Researchers found a 6-10% reduction in blood lipids in black tea drinkers in just three weeks. The study showed no effect on high-density lipoprotein, the HDL "good" cholesterol. The study’s authors concluded that drinking black tea, in combination with following a prudent diet moderately low in fat, cholesterol, and saturated fatty acids, reduces total and LDL cholesterol by significant amounts and may reduce the risk of coronary heart disease.
U.S. Study Shows Vitamins Save Health Care Costs
Giving vitamins to the elderly may save health care dollars, a recent study suggests. The study, conducted on behalf of Wyeth Consumer Health by health care consultant The Lewin Group, finds that vitamins could improve overall health, making elderly people less likely to need drugs or hospital care. The study was launched with the aim of finding an inexpensive way to save money in health care.
The five-year estimate of potential savings (or cost offsets) resulting from improved immune functioning and a reduction in the relative risk of coronary artery disease through providing older adults with a daily multivitamin is approximately $1.6 billion, the report says, according to Reuters. It also says that the five-year estimated cost offset associated with avoidable hospitalization for heart attacks is approximately $2.4 billion. The report concludes that over five years, it would cost $2.3 billion to provide a daily multivitamin to older adults in the United States.

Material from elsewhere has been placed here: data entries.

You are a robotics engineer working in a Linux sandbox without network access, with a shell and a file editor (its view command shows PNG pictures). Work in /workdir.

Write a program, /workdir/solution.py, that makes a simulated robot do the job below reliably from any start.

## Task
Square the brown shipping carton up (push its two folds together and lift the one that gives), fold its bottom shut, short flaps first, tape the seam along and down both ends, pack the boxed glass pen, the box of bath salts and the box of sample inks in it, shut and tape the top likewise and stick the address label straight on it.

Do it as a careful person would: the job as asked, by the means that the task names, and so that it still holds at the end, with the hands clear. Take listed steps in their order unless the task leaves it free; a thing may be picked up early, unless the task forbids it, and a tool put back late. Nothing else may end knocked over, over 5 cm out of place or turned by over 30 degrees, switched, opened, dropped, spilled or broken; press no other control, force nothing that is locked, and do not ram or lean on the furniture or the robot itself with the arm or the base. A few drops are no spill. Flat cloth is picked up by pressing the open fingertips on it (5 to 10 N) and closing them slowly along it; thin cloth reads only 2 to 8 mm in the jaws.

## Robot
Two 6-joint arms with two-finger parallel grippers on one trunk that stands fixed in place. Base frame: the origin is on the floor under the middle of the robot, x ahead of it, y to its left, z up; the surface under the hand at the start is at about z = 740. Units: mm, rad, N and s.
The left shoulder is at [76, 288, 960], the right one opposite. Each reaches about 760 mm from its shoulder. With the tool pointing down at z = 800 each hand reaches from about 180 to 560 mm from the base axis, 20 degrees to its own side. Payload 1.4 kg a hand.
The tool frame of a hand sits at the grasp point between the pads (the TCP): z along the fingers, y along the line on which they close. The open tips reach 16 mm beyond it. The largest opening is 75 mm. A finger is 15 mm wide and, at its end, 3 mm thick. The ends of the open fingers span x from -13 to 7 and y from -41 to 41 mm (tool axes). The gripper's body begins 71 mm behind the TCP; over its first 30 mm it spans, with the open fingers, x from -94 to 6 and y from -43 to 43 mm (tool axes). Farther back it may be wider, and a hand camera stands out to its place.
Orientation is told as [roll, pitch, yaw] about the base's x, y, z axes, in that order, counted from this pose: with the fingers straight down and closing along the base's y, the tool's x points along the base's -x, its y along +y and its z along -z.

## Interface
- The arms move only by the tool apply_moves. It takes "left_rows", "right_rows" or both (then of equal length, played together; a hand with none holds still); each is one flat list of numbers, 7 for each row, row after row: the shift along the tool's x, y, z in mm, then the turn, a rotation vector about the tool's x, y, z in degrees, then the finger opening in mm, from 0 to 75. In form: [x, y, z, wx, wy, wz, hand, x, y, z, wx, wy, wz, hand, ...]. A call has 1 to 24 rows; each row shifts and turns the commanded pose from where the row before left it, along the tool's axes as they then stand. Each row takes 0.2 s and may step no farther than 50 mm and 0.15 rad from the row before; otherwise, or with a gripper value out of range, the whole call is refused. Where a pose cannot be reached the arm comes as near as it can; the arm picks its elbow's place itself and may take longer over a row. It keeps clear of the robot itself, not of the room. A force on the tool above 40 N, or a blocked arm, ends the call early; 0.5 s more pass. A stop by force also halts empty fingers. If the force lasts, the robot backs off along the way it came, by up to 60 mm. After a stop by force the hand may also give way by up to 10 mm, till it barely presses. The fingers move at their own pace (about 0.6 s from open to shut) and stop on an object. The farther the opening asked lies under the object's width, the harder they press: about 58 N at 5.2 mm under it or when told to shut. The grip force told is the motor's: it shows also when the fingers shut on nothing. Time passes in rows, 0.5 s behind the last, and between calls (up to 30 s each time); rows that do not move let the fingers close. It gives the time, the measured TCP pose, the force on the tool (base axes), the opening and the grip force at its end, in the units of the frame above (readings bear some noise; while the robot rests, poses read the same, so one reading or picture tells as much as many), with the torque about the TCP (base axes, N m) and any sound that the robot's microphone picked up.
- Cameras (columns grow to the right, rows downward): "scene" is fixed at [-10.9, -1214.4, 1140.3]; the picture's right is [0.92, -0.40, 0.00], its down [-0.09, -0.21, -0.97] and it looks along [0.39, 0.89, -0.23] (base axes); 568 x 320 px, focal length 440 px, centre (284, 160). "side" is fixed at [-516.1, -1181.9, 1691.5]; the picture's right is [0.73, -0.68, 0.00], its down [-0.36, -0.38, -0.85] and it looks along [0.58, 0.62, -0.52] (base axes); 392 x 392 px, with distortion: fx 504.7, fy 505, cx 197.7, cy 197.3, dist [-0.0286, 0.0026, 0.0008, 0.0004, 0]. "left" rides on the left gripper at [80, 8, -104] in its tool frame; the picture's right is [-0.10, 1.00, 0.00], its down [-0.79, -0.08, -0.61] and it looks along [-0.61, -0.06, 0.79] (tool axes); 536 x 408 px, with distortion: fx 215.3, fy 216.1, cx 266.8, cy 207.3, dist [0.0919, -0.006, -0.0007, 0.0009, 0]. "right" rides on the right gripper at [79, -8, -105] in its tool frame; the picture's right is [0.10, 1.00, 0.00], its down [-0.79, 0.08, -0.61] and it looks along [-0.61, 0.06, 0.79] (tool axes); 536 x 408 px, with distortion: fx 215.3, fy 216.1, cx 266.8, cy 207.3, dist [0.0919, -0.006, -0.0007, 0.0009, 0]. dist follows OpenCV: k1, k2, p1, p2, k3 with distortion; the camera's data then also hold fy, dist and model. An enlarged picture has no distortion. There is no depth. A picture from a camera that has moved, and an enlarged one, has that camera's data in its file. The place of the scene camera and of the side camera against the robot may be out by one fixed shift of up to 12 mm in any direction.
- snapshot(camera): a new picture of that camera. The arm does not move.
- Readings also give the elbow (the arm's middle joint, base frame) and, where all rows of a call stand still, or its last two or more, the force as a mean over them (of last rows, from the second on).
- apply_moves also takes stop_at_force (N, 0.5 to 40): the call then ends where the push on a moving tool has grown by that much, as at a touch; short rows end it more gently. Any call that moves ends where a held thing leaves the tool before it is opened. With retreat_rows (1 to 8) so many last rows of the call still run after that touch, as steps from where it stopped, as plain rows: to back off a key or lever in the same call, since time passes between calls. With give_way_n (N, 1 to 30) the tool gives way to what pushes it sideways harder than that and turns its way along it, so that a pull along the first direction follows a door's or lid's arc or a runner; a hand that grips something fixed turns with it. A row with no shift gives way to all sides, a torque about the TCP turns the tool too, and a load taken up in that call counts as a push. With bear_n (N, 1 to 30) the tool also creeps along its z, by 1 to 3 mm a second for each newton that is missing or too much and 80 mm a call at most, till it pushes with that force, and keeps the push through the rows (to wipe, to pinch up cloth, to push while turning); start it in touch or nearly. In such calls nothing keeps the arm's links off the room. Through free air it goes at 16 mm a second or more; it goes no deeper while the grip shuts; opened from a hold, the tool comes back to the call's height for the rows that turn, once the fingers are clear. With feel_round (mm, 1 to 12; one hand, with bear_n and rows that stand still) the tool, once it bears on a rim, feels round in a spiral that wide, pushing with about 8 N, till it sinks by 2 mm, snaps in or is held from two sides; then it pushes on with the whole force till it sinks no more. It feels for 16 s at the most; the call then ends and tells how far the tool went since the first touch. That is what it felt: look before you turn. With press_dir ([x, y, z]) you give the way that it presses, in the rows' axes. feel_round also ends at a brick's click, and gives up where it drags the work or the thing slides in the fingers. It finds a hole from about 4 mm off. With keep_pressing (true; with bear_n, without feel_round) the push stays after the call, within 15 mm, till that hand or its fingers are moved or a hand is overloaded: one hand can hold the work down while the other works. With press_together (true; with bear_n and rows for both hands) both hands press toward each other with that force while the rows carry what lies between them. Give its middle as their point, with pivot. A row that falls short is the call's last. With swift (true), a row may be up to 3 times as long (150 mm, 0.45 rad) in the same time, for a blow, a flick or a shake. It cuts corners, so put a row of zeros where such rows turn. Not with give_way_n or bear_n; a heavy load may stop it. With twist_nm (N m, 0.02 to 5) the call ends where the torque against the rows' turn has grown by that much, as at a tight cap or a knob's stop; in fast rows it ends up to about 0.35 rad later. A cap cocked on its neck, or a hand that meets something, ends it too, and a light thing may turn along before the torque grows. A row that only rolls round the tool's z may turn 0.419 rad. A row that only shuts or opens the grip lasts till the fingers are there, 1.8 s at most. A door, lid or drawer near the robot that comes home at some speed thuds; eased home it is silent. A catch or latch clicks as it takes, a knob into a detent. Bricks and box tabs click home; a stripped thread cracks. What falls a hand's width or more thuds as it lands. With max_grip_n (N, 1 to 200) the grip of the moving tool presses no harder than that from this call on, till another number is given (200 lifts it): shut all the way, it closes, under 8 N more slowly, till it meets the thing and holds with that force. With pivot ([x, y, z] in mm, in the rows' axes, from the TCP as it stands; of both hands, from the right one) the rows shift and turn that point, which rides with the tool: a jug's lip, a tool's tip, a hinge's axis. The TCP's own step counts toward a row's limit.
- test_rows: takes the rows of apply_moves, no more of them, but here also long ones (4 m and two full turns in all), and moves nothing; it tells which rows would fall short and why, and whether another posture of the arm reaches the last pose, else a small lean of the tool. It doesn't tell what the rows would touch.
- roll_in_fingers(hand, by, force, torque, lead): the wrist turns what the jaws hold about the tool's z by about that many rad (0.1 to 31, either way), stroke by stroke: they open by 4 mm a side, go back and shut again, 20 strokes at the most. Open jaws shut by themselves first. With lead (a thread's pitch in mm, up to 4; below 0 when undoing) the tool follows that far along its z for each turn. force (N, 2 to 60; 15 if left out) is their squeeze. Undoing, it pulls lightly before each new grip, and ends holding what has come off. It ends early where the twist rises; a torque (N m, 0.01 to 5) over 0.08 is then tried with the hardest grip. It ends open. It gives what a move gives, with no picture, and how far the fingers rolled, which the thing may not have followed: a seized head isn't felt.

The group looked at a range of studies and reports. For instance, it studied the effects of taking vitamins on five diseases: coronary artery disease, diabetes, osteoporosis, prostate cancer, and colorectal cancer. The group also examined literature concerning the effects of multivitamins on immune functioning in older adults and the potential health care savings that might result from avoiding the hospitalizations, nursing home stays, and home health services associated with pneumonia, cellulitis, kidney and urinary tract infections, and septicemia.
Survey Finds CAM Services on the Rise
Hospitals were more likely to offer complementary and alternative medicine (CAM) services in 2002 than in 2001, according to the American Hospital Association Annual Survey of Hospitals for 2002. The survey shows that the proportion of hospitals offering CAM services increased by 0.8 percentage points in 2002. About 16.5% of the 4,756 hospitals that answered the services questionnaire in the survey said they provide CAM, up from 15.7% of 4,773 respondents in 2001. Large hospitals reported the largest rise in CAM services, up 6.7 percentage points for hospitals with 300 to 399 beds and 10 percentage points for those with 400 to 499 beds. Hospitals with 25 to 49 beds were the only size category to see a decrease in CAM services, down three-tenths of a percentage point.
Unsafe Herbal Products Still Available on the Web; Study Shows Drinking Black Tea Lowers Cholesterol; U.S. Study Shows Vitamins Save Health Care Costs; Survey Finds CAM Services on the Rise. Altern Ther Women's Health 2004;6(1):7-8.